Irwan Abdul Rahman, connu en ligne sous le nom d’Hassan Skodeng, a été mis en examen le 2 septembre 2010 pour avoir publié sur son
blog, le 25 mars 2010, un article satirique sur la firme étatique, Tenaga Nasional Bhd. Il est poursuivi par la Commission malaisienne de la communication et multimédia (MCMC) pour son post intitulé "TNB to sue WWF over earth hour", en vertu de l’article 233 (1) (a) du Communications and Multimedia de 1998 pour "usage impropre du réseau en faisant, créant, sollicitant ou en initiant la transmission de contenus obscènes, indécents, faux, menaçants ou offensifs dans l’intention de nuire". Il risque jusqu’à un an de prison et 50 000 ringgits d’amende (12 500 euros). Dans ce post, il y annonçait une fausse nouvelle : l’entreprise nationale Tenaga Nasional Bhd (TNB), premier fournisseur d’énergie de Malaisie, aurait voulu poursuivre en justice l’association WWF pour sa manifestation Earth Hour contre le réchauffement étatique. Le blogueur a effacé le post mais plaide non coupable. L’opposition malaisienne a qualifié ce procès de ridicule.
En 2010, plusieurs blogueurs ont été poursuivis comme
Khairul Nizam Abd Ghani, accusé d’insulter la royauté. Technicien informatique freelance, il avait posté sur son blog adukataruna.blogspot.com des commentaires critiques vis-à-vis du sultan Iskandar Ismail de l’Etat de Johor, décédé en janvier 2010. Il risque jusqu’à un an de prison et une amende. Il a pourtant présenté des excuses et retiré de son blog l’article incriminé.

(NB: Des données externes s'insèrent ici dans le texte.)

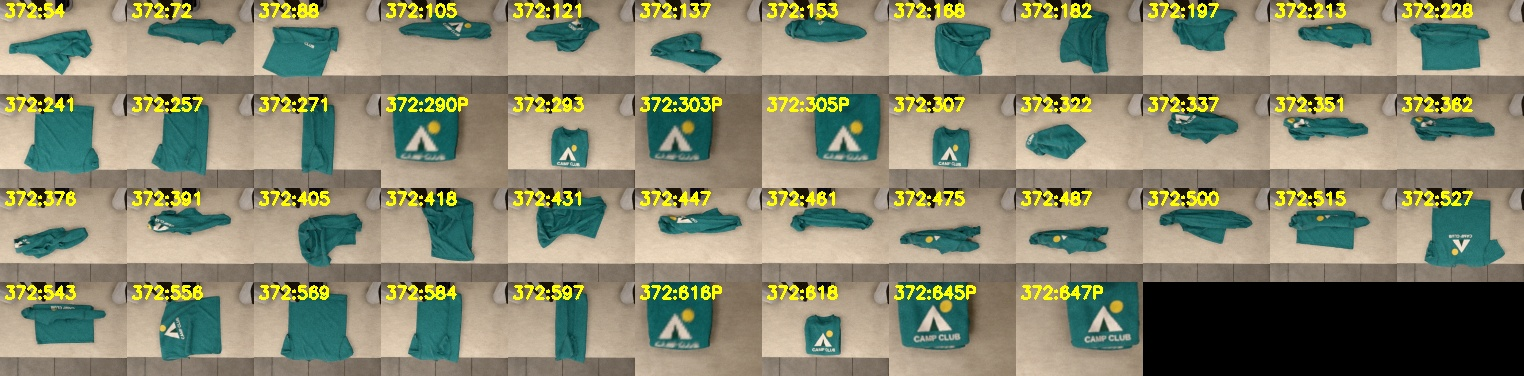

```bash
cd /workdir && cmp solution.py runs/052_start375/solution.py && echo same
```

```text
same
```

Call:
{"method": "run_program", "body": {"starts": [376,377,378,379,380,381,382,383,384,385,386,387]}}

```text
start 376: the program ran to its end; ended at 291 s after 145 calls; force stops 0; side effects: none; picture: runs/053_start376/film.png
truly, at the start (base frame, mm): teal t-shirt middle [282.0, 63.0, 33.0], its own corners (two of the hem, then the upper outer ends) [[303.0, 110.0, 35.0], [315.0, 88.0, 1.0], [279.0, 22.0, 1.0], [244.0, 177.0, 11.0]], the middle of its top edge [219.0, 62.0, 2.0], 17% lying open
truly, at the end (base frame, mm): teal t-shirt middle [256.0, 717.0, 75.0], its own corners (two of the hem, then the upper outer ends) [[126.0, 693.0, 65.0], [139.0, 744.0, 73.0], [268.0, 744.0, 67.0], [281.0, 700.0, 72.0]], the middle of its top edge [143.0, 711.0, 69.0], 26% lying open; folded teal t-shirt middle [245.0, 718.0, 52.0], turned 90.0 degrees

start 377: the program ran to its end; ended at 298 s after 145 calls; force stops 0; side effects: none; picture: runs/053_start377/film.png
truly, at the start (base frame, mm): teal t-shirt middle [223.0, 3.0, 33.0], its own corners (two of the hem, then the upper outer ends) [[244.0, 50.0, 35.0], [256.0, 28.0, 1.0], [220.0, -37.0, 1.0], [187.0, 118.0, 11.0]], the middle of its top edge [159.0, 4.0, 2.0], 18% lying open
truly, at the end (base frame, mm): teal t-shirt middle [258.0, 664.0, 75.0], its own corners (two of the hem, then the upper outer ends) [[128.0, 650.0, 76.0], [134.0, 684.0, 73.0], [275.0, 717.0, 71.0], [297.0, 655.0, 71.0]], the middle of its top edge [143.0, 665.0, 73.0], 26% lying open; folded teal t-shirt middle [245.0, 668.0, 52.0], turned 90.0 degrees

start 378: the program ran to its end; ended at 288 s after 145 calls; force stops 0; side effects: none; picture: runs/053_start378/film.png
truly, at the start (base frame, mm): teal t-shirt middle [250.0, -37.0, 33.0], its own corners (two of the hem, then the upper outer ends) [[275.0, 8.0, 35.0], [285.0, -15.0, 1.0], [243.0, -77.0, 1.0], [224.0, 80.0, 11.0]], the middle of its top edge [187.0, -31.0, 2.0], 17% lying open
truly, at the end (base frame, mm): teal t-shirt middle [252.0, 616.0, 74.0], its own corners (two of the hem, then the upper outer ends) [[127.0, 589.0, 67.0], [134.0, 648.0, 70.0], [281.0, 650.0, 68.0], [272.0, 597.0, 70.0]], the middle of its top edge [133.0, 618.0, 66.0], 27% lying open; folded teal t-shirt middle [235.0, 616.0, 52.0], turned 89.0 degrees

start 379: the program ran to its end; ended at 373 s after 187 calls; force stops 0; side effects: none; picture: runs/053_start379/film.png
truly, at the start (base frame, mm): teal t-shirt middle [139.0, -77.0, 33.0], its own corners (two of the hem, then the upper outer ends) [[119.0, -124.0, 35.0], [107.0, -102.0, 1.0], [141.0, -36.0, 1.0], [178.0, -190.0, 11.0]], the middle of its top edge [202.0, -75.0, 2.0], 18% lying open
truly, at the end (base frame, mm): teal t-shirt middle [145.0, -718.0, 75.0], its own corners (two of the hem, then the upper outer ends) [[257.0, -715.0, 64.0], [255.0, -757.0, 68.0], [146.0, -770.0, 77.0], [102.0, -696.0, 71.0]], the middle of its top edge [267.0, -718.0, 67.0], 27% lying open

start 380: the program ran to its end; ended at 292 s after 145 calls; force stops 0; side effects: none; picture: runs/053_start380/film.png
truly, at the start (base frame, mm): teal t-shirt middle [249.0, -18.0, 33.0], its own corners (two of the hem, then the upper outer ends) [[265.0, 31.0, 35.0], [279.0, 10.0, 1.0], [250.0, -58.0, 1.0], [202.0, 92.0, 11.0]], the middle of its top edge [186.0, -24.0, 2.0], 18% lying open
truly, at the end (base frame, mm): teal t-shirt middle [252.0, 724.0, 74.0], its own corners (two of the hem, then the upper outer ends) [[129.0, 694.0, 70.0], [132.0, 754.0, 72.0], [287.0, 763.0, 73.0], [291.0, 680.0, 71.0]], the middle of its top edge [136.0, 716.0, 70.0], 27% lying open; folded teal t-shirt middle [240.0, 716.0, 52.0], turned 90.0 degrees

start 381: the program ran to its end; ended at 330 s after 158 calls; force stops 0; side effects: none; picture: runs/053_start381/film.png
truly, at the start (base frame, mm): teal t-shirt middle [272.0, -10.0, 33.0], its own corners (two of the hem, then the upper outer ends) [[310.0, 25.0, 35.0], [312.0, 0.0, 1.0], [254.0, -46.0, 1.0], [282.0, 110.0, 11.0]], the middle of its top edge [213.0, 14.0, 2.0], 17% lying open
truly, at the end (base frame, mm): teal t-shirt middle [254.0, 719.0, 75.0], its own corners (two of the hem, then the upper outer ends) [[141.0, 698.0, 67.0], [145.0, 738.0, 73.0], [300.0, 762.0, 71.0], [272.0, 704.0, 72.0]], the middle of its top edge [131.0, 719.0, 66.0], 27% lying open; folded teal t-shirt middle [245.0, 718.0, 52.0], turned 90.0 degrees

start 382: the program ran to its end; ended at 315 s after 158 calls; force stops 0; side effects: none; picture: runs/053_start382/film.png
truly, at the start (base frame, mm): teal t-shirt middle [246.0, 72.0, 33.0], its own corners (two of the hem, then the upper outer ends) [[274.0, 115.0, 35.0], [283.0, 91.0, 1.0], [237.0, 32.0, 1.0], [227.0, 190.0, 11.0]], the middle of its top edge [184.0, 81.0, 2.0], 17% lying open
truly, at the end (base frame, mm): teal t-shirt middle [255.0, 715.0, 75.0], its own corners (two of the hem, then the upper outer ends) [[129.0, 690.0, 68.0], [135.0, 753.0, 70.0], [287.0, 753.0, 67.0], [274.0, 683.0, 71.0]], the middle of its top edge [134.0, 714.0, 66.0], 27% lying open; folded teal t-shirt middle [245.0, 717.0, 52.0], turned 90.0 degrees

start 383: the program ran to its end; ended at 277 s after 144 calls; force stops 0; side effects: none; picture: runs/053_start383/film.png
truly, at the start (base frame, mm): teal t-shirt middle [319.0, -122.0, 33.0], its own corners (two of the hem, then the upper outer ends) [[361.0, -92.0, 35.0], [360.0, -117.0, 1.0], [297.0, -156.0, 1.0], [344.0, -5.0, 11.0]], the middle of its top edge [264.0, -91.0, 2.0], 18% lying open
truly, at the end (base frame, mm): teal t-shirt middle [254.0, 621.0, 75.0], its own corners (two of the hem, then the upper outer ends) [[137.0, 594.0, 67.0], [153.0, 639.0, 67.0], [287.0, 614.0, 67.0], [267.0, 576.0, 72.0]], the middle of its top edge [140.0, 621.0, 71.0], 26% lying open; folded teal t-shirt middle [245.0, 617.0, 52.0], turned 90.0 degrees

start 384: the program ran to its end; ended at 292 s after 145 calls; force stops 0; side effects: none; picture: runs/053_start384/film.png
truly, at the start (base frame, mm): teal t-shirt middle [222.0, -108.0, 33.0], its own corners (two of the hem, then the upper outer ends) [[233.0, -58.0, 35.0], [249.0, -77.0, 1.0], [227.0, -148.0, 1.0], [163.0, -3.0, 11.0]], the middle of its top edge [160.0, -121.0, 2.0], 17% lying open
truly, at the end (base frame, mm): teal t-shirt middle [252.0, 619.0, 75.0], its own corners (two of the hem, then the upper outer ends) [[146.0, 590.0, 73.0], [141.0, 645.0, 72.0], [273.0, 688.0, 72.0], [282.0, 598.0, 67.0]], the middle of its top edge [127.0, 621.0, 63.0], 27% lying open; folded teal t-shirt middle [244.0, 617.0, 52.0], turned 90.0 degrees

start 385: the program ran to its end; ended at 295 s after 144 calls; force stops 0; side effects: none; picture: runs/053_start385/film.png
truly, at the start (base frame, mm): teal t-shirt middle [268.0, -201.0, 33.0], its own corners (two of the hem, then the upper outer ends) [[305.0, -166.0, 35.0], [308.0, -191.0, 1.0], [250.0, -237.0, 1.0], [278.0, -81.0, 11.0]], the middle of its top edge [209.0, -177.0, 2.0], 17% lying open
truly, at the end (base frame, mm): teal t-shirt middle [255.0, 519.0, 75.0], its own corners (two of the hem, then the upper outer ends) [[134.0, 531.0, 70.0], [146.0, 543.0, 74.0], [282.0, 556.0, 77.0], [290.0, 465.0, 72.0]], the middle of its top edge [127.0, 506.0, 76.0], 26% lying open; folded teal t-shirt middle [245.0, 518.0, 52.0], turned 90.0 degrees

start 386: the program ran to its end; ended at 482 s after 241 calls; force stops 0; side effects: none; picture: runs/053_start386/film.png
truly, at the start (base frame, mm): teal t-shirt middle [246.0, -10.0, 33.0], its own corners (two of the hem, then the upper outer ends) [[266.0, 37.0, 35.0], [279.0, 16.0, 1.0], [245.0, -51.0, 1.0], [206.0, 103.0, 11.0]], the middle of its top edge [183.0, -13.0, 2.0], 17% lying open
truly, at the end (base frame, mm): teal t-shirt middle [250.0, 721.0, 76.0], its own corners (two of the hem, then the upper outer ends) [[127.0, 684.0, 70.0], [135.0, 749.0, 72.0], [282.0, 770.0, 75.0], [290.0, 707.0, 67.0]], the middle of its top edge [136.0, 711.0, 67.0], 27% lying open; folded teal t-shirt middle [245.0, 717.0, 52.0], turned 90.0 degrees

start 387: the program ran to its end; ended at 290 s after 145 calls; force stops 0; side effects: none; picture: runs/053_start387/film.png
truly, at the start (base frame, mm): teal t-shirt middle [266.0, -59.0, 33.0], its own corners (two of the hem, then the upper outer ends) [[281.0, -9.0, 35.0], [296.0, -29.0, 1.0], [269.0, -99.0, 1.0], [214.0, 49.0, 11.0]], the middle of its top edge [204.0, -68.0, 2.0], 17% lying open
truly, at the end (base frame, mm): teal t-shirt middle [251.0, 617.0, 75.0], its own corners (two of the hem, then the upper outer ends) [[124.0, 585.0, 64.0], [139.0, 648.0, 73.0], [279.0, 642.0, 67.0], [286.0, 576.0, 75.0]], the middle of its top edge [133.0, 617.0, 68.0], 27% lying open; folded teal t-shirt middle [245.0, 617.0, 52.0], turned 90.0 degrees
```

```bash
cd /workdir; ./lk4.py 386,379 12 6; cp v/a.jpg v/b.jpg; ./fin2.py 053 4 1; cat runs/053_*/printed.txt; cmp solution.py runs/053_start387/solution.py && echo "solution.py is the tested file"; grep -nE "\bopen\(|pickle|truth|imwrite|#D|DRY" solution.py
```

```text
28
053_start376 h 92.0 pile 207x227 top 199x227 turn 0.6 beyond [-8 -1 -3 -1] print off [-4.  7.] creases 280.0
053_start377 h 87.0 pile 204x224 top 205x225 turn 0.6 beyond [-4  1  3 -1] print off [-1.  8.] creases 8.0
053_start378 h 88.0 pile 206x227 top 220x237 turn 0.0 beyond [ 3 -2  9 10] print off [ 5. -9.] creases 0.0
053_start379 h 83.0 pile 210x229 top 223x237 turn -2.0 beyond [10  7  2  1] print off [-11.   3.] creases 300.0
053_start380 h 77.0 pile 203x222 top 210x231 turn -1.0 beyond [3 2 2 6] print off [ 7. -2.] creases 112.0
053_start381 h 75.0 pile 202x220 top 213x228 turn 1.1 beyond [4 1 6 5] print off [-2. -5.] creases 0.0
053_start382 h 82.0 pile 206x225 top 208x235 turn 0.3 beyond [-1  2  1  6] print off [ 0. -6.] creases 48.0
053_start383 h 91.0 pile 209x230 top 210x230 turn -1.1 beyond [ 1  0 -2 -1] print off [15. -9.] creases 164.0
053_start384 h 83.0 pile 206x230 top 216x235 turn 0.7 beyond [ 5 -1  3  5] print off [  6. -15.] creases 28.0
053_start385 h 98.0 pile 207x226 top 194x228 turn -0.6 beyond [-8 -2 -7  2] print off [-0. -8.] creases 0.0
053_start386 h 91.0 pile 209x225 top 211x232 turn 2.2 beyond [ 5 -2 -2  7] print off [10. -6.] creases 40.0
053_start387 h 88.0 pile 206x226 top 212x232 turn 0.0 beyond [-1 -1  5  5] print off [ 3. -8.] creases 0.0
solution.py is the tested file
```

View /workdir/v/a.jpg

Une forte pression continue donc de s'exercer sur les blogueurs malaisiens, dont les prises de position rencontrent un vrai écho au sein d'une société malaisienne qui ne se contente plus de la version officielle des informations. A ce jour, ce sont les blogs, les sites d'information et les réseaux sociaux qui rendent compte des événements dans le monde arabe, alors que les médias traditionnels en assurent une couverture minimale. A l'approche des élections, le bras de fer avec les autorités risque de se durcir.